Information on the rondas campesinas (peasant patrols) [PER10145]

Please find attached a few documents that provide information on the requested subject.

Please note that these documents refer to the organization of armed civilian groups in areas affected by the Sendero Luminoso insurgency. The term rondas or rondas campesinas originally referred only to the self-defense groups formed by rural communities, mostly in Cajamarca and neighbouring areas, before the 1980s to stop cattle-rustling and banditry and provide the police protection the communities lacked. A 1987 Americas Watch report points this out, describing the rondas campesinas organized in the 1980s as civil defense patrols and indicating the following:
These civil defense patrols have often been referred to as rondas campesinas, which has caused them to be confused with the autonomous, grass roots organizations formed by peasants mostly in northern Peru which are known by the same name (Americas Watch 1987, 8).

Sendero Luminoso has recently increased its attacks against the rondas campesinas and the villages that organize them, while the current government of Peru has recently began issuing firearms to some rondas in order to upgrade their fighting capability (see attached documents). Please refer in your Regional Documentation Centre to the IRBDC's Weekly Media Review and the more recent Indexed Media Review for recent articles on this subject.

Information on the subject can also be found in the attached pages of the book Sendero Luminoso and the Threat of Narcoterrorism by Gabriela Tarazona-Sevillano (Praeger 1990), pages 94-98. The book describes the rondas campesinas as follows:
Peasant patrols (rondas campesinas) are an indigenous method of self-defense used by rural communities in the Andean highlands.

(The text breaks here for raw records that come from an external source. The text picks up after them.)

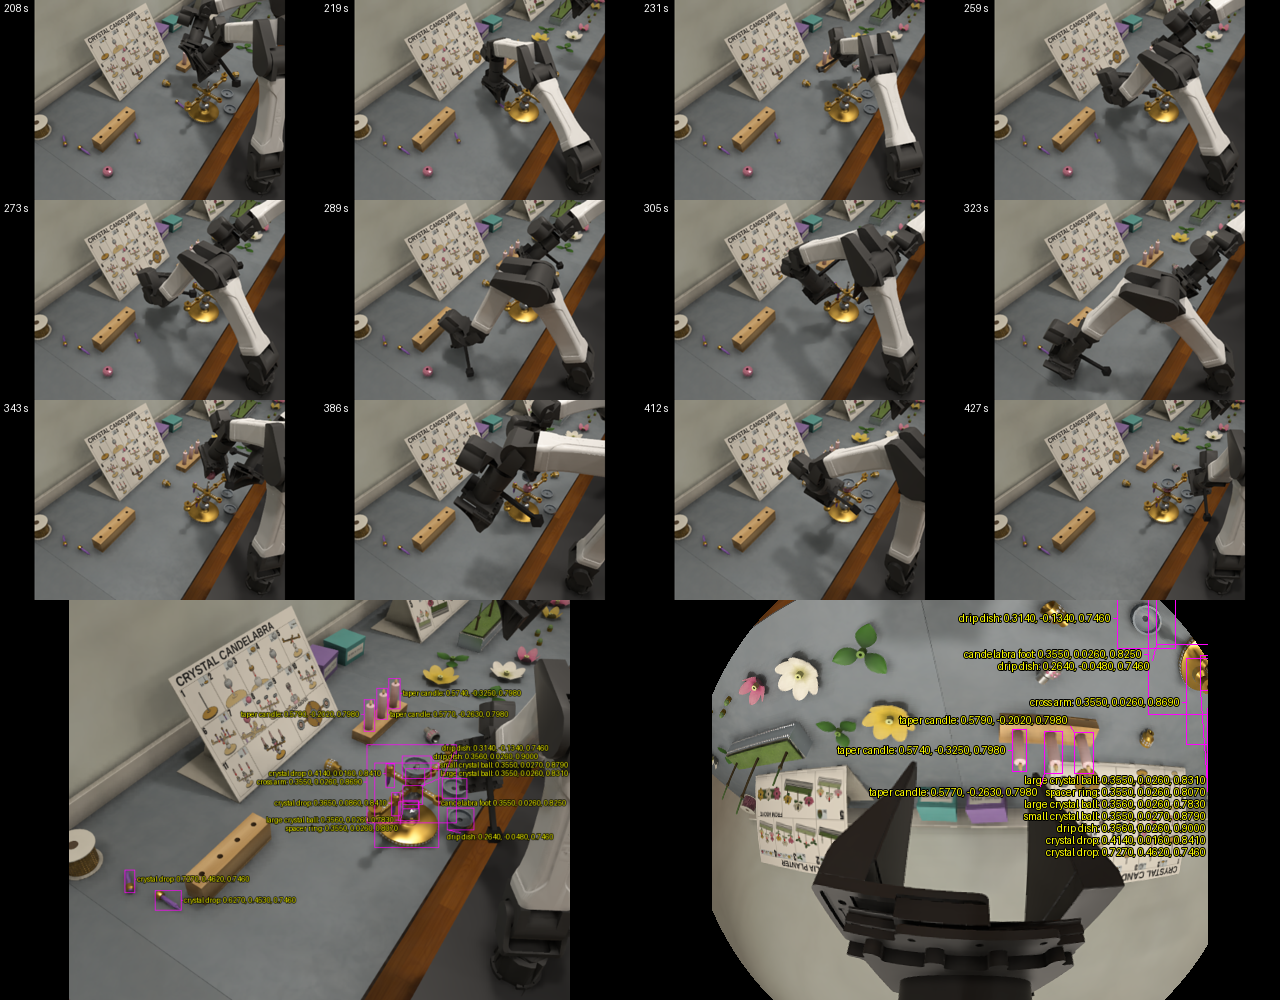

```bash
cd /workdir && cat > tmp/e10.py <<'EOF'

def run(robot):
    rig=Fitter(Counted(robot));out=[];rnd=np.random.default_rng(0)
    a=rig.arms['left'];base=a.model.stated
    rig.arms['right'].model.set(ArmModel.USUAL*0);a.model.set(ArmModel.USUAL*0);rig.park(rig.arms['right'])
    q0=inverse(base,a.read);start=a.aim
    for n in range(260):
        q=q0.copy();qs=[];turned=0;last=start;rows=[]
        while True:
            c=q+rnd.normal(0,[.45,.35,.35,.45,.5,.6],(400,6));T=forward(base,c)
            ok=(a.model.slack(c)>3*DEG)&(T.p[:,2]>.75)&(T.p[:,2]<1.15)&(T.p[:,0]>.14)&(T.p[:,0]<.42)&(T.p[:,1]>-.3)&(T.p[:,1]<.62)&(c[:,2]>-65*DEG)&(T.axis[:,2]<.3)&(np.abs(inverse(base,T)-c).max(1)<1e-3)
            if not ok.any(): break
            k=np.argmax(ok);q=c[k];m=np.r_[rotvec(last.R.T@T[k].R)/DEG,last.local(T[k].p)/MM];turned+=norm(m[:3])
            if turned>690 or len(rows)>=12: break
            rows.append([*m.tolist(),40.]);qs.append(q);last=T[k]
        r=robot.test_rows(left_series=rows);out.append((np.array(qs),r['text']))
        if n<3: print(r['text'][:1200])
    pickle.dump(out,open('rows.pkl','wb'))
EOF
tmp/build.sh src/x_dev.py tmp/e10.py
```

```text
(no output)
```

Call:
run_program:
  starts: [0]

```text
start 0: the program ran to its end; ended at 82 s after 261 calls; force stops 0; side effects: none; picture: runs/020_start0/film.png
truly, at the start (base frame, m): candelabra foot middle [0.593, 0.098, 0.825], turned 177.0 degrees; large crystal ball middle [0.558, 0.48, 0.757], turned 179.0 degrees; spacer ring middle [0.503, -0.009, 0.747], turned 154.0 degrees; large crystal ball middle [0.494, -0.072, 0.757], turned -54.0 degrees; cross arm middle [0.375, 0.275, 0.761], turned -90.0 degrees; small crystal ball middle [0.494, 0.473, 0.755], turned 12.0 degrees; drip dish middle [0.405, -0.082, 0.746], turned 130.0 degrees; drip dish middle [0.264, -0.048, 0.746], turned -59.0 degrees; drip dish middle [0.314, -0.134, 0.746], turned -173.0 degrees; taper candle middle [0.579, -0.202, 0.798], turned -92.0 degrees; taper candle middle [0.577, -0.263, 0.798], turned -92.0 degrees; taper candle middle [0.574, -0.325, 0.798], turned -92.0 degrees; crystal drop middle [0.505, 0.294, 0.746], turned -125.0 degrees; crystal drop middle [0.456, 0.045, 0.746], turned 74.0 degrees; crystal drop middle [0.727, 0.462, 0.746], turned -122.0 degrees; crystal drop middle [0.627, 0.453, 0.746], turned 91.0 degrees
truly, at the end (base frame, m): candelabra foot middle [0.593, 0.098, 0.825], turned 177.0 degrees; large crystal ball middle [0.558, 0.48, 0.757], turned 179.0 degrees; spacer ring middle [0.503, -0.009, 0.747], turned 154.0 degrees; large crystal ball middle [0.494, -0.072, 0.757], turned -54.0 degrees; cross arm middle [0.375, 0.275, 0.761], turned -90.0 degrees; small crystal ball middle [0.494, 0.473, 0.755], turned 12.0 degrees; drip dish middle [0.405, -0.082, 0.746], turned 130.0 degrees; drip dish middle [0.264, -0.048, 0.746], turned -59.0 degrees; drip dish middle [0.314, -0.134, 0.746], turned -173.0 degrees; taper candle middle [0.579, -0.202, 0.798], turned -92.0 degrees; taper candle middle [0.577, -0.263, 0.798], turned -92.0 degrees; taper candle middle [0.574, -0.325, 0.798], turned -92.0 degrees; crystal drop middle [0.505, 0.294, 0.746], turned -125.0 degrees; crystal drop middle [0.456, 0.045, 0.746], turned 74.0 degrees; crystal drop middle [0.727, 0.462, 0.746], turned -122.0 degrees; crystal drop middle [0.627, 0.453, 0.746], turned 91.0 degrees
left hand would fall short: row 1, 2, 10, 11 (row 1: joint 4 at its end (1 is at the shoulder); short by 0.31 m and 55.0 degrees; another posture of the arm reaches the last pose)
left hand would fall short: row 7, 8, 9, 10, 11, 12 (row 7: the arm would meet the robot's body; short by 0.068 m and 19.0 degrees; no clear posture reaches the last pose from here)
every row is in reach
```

During the late 1970s, the system was revived in the northern Andean department of Cajamarca. Residents of the town of Cuyumalco spontaneously organized a team of local men to protect their livestock and property against thieves because the area's police were notoriously ineffective. This problem was not unique to Cuyumalco, and the idea soon spread to other regions of the department. Small towns banded together and formed common peasant patrols to police their territories (Tarazona-Sevillano 1990, 94).

The report adds that the idea of peasant patrols then spread to the neighbouring department of Piura and, during the counter-insurgency campaign in the South-Central Andes of Peru, the political-military command of the emergency zones decided to establish a similar system of peasant patrols to stem Sendero Luminoso attacks. The command proceeded to move and place together entire villages, in the idea that this would provide them with stronger patrols and make them easier to protect (Ibid., 95). In practice, however, the system joined some communities that had long-standing rivalries and had their members fighting amongst themselves (Ibid., 95-96). Some of the participating communities have endured psychological and economic stress, violent attacks by Sendero Luminoso and, with the male population reportedly dwindling, women and children have been required to serve in the peasant patrols (Ibid., 96-97).

One of the attached documents, a report by the Andean
Commission of Jurists, describes the peasant patrols as a complex phenomenon, providing examples of failures and successes of the system (Andean Newsletter Jan. 1992, 5). In some cases the patrols have successfully resisted attacks by Sendero Luminoso, while in others they have committed serious abuses themselves. Discussing the case of patrols in the Mantaro region, the report adds the following:
[T]he patrols have not been formed solely because of pressures placed on them by the armed forces. In some cases, they have even had to fight to win the army's trust and to convince the government to give them shotguns. A patrol leader from Tulumayo, Junin, explained, for example, that after his community decided to rise up against Sendero, 530 peasants died in combat because they did not have weapons. They now have been given 450 rifles and 12 trucks (Ibid.).

Finally, the Andean Commission of Jurists report of January 1992 states that the peasant patrols are, or had been until then, legally under the supervision of the armed forces while the government made a decision on proposed bills intended to regulate their supervision (Ibid., 6).

Bibliography


Americas Watch. 1987. A Certain Passivity: Failing to Curb Human Rights Abuses in Peru. Washington, D.C./New York: Americas Watch.

Andean Newsletter [Lima]. January 1992. "Risks of Arming Peasant Patrols."

Tarazona-Sevillano, Gabriela. 1990. Sendero Luminoso and the Threat of Narcoterrorism. New York/London/Washington, D.C.: Praeger and The Center for Strategic and International Studies.

Attachments

Americas Watch. 1990. In Desperate Straits: Human Rights in Peruvian After a Decade of Democracy and Insurgency. Washington, D.C./New York: Americas Watch, pp. 83-89.

_____. 1986. Human Rights in Peru After President Garcia's First Year. Washington, D.C./New York: Americas Watch, pp. 23-30.

Andean Newsletter [Lima]. January 1992. "Risks of Arming Peasant Patrols."

Tarazona-Sevillano, Gabriela. 1990. Sendero Luminoso and the Threat of Narcoterrorism. New York/London/Washington, D.C.: Praeger and The Center for Strategic and International Studies, pp. 94-98.